Shoe Zone’s high street business, consisting of around 460 stores, has recently struggled with the UK consumer pulling in its horns and high street footfall dropping in July as the structural shift to the internet continues apace.
Against this backdrop, Leicester-headquartered Shoe Zone will be writing down the value of its 17 freehold properties by £3.1m to £5.3m, triggering a non-cash exceptional charge in its results for the year ending 5 October. While this property write down won’t impact on the ordinary dividend, the board doesn’t expect to pay a special dividend this year.
‘As has been widely publicised, the UK High Street is currently facing a challenging environment in which to operate,’ bemoaned Anthony Smith. ‘The pressure on the retail property market has enabled Shoe Zone to achieve an average 23.5% fall in rents on renewal and average outstanding lease length of only two years.
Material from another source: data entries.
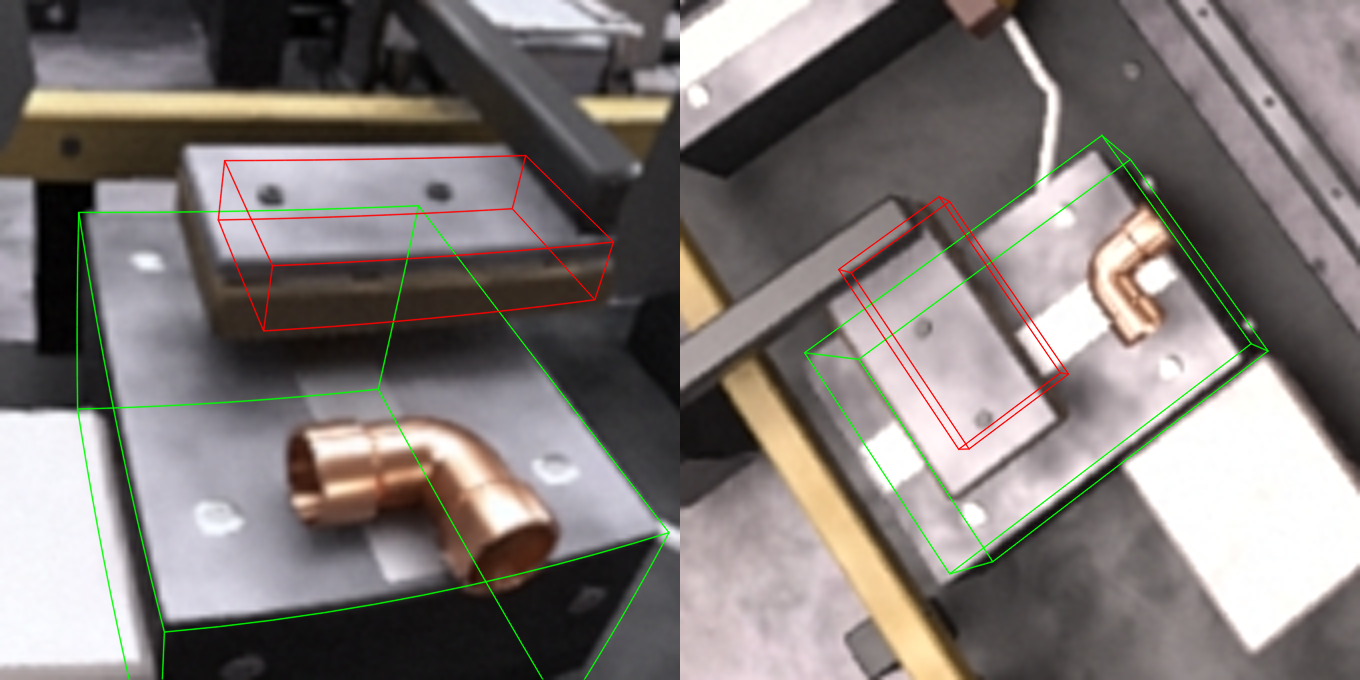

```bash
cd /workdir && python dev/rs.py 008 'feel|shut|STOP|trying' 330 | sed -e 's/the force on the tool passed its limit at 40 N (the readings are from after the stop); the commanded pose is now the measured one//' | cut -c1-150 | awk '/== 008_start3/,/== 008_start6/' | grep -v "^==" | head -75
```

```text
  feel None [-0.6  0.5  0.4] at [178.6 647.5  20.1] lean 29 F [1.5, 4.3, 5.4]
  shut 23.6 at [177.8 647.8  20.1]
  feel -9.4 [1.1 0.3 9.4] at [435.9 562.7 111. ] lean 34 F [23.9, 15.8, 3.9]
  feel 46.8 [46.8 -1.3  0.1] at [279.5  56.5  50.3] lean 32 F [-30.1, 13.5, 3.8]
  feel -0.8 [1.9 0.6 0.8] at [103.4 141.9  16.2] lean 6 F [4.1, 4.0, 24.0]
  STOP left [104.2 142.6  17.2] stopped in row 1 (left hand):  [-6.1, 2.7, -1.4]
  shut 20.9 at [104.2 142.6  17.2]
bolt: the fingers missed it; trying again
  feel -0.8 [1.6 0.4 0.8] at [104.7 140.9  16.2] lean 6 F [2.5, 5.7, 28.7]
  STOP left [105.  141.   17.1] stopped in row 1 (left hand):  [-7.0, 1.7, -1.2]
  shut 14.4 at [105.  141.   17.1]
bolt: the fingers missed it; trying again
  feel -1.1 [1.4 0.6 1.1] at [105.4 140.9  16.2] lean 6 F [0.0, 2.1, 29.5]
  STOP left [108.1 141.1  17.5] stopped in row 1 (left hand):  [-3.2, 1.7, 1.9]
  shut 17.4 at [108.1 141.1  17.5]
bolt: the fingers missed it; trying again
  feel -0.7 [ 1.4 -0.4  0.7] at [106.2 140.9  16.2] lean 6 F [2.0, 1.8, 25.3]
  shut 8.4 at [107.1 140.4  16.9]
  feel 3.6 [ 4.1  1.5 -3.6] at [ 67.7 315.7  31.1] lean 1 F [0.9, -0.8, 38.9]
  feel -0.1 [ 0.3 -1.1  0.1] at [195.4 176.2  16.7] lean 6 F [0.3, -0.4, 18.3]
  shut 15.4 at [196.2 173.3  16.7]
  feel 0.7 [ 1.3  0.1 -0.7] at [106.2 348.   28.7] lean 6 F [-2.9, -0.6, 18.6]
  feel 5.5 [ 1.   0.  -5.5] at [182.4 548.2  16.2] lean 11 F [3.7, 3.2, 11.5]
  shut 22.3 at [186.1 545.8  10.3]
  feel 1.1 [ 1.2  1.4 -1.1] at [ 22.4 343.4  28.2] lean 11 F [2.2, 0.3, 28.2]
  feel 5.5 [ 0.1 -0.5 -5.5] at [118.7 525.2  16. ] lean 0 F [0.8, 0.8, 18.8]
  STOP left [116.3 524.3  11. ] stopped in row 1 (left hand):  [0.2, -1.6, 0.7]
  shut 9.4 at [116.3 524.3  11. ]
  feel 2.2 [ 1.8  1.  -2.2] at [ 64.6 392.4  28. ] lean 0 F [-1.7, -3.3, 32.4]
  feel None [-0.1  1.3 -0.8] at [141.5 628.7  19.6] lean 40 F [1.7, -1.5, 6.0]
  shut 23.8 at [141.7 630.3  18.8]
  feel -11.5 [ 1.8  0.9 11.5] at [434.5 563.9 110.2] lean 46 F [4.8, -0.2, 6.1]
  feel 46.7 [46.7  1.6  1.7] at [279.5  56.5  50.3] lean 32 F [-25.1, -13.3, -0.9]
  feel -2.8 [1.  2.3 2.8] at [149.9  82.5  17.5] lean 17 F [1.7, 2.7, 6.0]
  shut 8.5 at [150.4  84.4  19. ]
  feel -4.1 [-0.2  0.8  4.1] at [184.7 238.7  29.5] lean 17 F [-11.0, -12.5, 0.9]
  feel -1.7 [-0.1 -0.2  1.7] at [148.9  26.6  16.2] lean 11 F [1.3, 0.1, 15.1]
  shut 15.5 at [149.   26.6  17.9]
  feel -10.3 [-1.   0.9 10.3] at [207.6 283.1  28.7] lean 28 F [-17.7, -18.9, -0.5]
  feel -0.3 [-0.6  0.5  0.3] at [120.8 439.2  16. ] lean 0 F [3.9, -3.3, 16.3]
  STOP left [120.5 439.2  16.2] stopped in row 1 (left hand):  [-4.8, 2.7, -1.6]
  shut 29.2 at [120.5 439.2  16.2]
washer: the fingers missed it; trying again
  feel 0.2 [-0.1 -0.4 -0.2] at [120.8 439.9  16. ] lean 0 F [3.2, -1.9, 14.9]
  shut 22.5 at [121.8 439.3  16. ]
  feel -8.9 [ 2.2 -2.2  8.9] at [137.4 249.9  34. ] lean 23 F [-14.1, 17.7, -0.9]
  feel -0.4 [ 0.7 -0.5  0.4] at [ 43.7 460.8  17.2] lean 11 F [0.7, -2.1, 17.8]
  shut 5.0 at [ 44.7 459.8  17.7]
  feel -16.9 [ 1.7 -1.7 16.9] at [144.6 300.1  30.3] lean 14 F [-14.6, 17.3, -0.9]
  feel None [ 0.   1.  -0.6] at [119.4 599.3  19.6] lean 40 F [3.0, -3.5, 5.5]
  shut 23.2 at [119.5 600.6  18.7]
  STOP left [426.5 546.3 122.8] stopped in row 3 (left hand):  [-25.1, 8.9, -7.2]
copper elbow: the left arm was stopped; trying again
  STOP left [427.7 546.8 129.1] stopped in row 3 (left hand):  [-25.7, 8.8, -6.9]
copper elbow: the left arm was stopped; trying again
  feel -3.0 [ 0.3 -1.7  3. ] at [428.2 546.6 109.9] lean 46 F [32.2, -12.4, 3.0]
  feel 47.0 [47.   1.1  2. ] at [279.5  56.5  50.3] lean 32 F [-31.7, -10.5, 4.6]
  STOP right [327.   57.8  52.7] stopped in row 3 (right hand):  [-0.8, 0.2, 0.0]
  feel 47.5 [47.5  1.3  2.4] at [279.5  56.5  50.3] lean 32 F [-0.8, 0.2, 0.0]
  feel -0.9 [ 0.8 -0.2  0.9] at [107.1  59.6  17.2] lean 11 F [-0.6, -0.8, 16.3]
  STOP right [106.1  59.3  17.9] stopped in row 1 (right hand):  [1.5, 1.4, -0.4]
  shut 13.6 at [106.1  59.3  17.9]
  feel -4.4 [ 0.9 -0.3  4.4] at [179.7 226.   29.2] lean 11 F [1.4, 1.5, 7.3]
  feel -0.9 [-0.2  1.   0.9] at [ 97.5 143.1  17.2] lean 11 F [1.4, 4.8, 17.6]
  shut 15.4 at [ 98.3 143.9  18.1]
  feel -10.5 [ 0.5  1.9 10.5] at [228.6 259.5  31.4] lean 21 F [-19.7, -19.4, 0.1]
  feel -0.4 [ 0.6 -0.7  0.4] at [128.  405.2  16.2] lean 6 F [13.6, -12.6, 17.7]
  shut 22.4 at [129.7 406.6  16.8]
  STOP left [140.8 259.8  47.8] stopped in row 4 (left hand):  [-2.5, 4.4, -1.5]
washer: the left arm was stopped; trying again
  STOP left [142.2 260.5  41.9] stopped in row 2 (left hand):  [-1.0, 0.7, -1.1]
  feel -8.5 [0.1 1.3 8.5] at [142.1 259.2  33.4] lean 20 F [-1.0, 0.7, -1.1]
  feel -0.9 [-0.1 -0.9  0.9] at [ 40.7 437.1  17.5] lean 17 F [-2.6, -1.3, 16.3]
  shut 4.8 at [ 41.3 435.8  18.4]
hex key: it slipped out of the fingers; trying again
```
As a consequence of this and the tough freehold property market, our freehold assets had to be revalued to represent fair value and give us future flexibility.’
WHAT THE EXPERTS ARE SAYING
Finncap (FCAP:AIM) analyst Peter Smedley has cut his year-to-September 2019 pre-tax profit forecast by circa 14% to £9.5m following the news of difficult second half trading.
Yet he believes that ‘the strategy remains firmly on track, and the group has continued to deliver stable gross margins, tight cost control and strong focus on cash - some of Shoe Zone’s historical strengths. We reduce our target price to 220p (versus 240p) to reflect what we consider are short-term uncertain trading conditions.’
Russ Mould, investment director at AJ Bell, pointed out that Shoe Zone has been helped ‘by having some levers to pull such as securing rent reductions and closing its weaker stores. It also helped that the company sold affordable but essential products.
‘To now have a profit warning from the company would suggest the retail sector is a still a brutal place in which to operate. The high street is to blame for Shoe Zone’s woes with the company’s underperformance understood to be across all regions, product types, prices and brands.
‘A value retailer like Shoe Zone will have to rely on high volumes of sales to make money which is a problem when footfall is weak on the high street. With the economic outlook for the UK looking gloomy, life could get even harder for the company and so it will have to do everything it can to improve brand awareness, product marketing and keep a lid on costs.’